Walter vom Stein führt in vierter Generation die Wermelskirchener Firma "Steintex", er stellte sich selbst als "Mittelstandsseele" vor: "Die Politiker sagen, dass sie nicht wissen können, wohin sich die Wirtschaft entwickelt. Wir Unternehmer müssen es irgendwie wissen." Als Bauingenieur arbeitet der Wermelskirchener Sebastian Sieg bei Thyssen und Sieg. Bei seinem Garten- und Landschaftsbauunternehmen hat die Digitalisierung bereits Einzug gehalten. Fünf bis sechs Kolonnen rücken werktäglich zu den Einsatzorten aus, Lagerhaltung gibt es keine mehr. Kommunikation spielt sich fast ausschließlich per Handy, Messenger-Diensten und Internet ab. "Wir können natürlich keine Bäume mit einem 3D-Drucker pflanzen", lachte Sebastian Sieg. Als Jüngste im Bunde saß die 23-jährige Alina Schmidt auf dem Podium. Nach Berufsausbildung und Studium sieht sie ihre Zukunft im elterlichen Betrieb "PSW"-Bürobedarf in Wermelskirchen. Sie kritisierte: "Die Autobahnanbindung von Wermelskirchen an Düsseldorf oder Köln ist durch die Staus sehr schlecht." Gleichzeitig lobte sie die Vorteile ihrer Heimatstadt: "Der Einklang von Privatleben und Beruf ist hier besonders gut."

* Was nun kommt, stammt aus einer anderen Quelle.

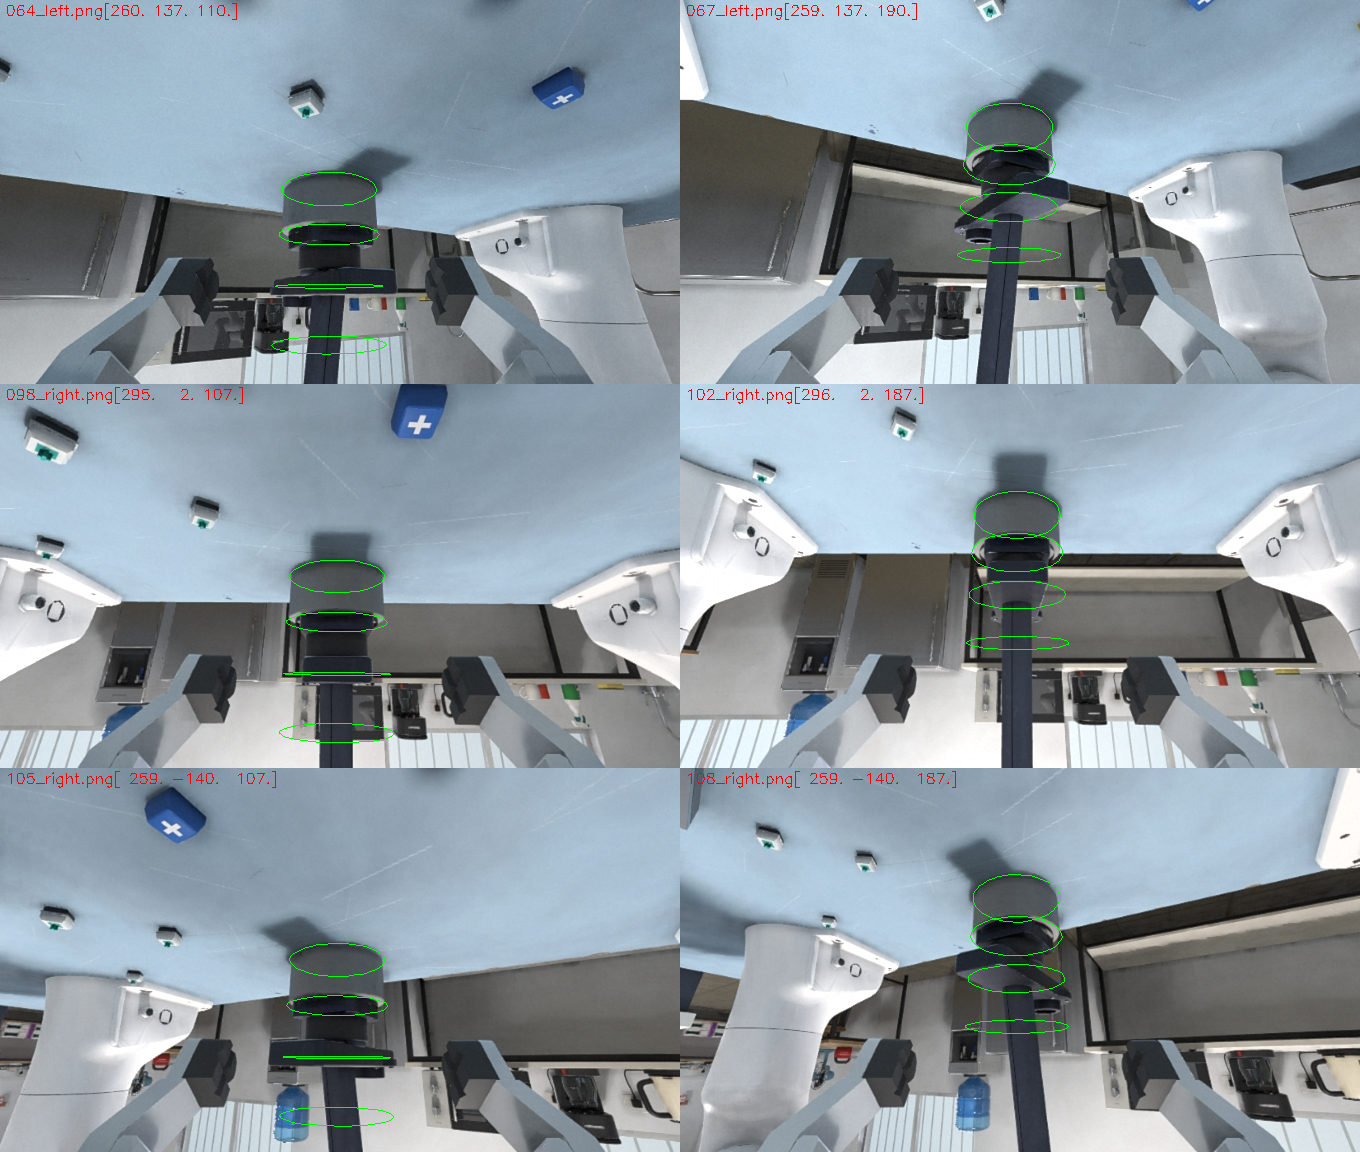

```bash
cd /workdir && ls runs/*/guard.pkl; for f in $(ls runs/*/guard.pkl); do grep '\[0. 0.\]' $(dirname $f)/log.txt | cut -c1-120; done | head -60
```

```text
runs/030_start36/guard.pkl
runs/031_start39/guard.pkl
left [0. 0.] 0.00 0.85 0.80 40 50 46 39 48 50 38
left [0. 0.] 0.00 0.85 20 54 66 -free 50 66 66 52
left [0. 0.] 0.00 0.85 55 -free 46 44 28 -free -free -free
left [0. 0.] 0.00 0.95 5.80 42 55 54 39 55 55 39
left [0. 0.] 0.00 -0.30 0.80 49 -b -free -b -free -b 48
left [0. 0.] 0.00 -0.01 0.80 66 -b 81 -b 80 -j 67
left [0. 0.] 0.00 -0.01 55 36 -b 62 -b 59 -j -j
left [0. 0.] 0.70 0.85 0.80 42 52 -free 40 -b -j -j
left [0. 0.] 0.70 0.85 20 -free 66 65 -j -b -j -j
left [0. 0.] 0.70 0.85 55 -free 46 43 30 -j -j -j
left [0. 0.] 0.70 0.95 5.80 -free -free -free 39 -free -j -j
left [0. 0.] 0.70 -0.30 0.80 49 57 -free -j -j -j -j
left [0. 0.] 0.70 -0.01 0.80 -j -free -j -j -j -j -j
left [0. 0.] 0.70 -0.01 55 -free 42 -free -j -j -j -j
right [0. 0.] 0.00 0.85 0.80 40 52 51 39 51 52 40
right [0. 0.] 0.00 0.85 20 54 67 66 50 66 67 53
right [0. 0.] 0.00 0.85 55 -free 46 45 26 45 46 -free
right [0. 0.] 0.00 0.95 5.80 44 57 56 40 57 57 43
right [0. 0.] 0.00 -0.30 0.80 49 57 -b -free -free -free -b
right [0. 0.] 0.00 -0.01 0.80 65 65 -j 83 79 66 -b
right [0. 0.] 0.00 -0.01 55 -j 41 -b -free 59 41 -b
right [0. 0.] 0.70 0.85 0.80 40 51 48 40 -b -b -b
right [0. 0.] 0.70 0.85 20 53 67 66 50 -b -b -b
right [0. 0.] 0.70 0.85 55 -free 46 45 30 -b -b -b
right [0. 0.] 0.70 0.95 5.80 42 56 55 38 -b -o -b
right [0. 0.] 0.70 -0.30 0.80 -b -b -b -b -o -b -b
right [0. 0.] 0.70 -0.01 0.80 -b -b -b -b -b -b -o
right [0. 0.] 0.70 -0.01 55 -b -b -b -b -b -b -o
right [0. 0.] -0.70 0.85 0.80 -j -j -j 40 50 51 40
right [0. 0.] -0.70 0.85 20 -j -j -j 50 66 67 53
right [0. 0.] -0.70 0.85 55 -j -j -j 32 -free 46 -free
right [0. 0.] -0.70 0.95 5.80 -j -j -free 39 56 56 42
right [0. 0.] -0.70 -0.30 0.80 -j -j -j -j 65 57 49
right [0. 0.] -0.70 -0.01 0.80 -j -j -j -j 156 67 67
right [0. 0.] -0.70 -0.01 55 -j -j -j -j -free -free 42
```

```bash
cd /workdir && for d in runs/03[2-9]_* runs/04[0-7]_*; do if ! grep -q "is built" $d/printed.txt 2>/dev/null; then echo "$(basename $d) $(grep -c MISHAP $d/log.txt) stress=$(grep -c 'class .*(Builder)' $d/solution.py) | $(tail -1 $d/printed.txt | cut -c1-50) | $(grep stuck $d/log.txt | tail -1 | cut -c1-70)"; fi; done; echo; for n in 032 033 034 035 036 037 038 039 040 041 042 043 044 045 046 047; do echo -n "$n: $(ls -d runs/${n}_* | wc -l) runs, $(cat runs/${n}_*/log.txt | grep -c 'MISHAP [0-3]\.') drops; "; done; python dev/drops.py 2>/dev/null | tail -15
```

Am Beispiel des von der B51n gut sichtbaren Rhombusgeländes wurde Manfred Maus sehr konkret: "Es muss doch endlich möglich sein, für dieses Areal eine unternehmerisch tragfähige Lösung zu finden, damit dieser Schandfleck verschwindet." Mit einem Anflug von Empörung sprang der Obi-Gründer von seinem Stuhl als Walter vom Stein ihn wohlwollend "Traditionalist" nannte. Daraufhin konterte Maus: "Ich kann auch meine Krawatte ablegen." Gesagt, getan: Begleitet vom Lachen der Besucher landete der Binder auf dem Bühnenboden.